The background: Take Dr. Jim Tucker, a certified child psychiatrist who works with children who claim to have memories from past lives.

"The main effort is to document as carefully as possible what the child says and determine how well that matches with a deceased person," he told The Atlantic's Jake Flanagin. "And in the strongest cases, those similarities can be quite compelling."

For example, there's the case of James Leininger, who reported memories of dying in a plane crash during World War II. He correctly named an aircraft carrier in service in the region, as well as a pilot in another craft on the supposed patrol he died on in his previous life. It took Leininger's father five years to track down any information on the recalled memories, while the child himself reportedly began relating the memories at the tender age of two.

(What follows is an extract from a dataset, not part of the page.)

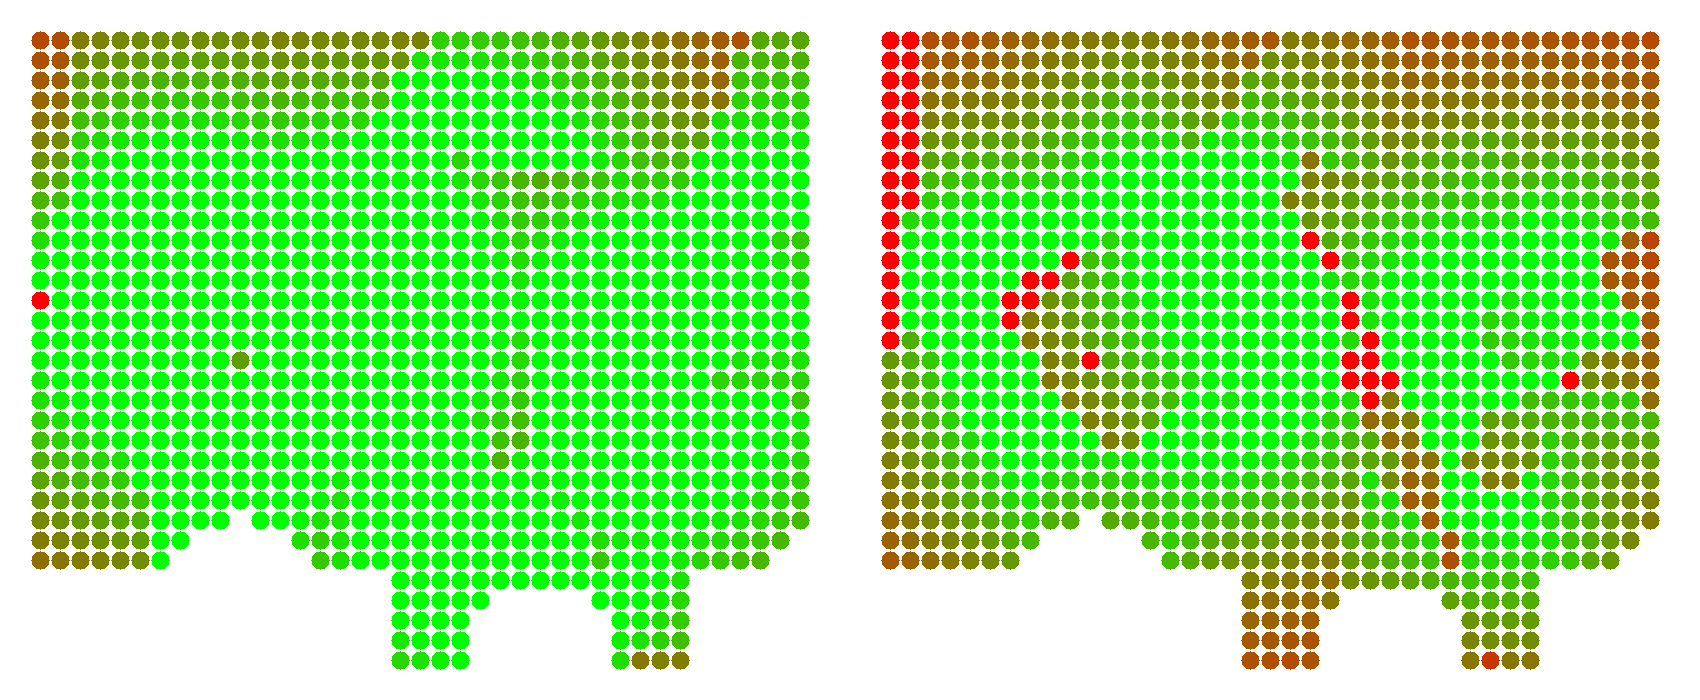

Of course, there's all kinds of ways this could have occurred that don't line up with paranormal powers. Leininger could have absorbed the memory elsewhere, or his parents could have fed him information intentionally or otherwise. Dr. Tucker could be falling victim to confirmation bias. But before his retirement in 2002, the man who founded DOPS in 1967, Dr. Ian Stevenson, logged more than 2,500 cases and published them in scholarly databases from 1969 on.

Stevenson himself admitted that "the evidence [for resurrection] is not flawless and it certainly does not compel such a belief. Even the best of it is open to alternative interpretations, and one can only censure those who say there is no evidence whatever." As the Skeptic's Dictionary notes, the worst- and best-case scenarios for Stevenson's work are one and the same: that "evidence does not compel belief and that even the best of it is open to alternative interpretations." In essence, all Stevenson demonstrated (and all DOPS has illustrated since) is that it is false to say there is no evidence of reincarnation.

And his work is plagued by the same problem that afflicts other paranormal researchers. Namely, when Stevenson discovered a case as explainable, a hoax, or unreliable, he didn't count it against his hypothesis. Thus the work of paranormal researchers remains fundamentally questionable yet unchallengeable. Meanwhile, his list of possible explanations seems far-fetched: telepathy with the living or dead, retrocognition or precognition, spiritual possession, or regular reincarnation. Furthermore, other skeptics have said that his work has been colored by translation difficulties and cultural differences, such as when cases occurred in societies with more openness to the idea of reincarnation.

Where a rigorous skeptic might insist on higher standards, Dr. Stevenson told The New York Times "There are very few cases where one would favor an explanation of fraud or self-deception, though there are some."

In the meantime, however, the DOPS is continuing his work.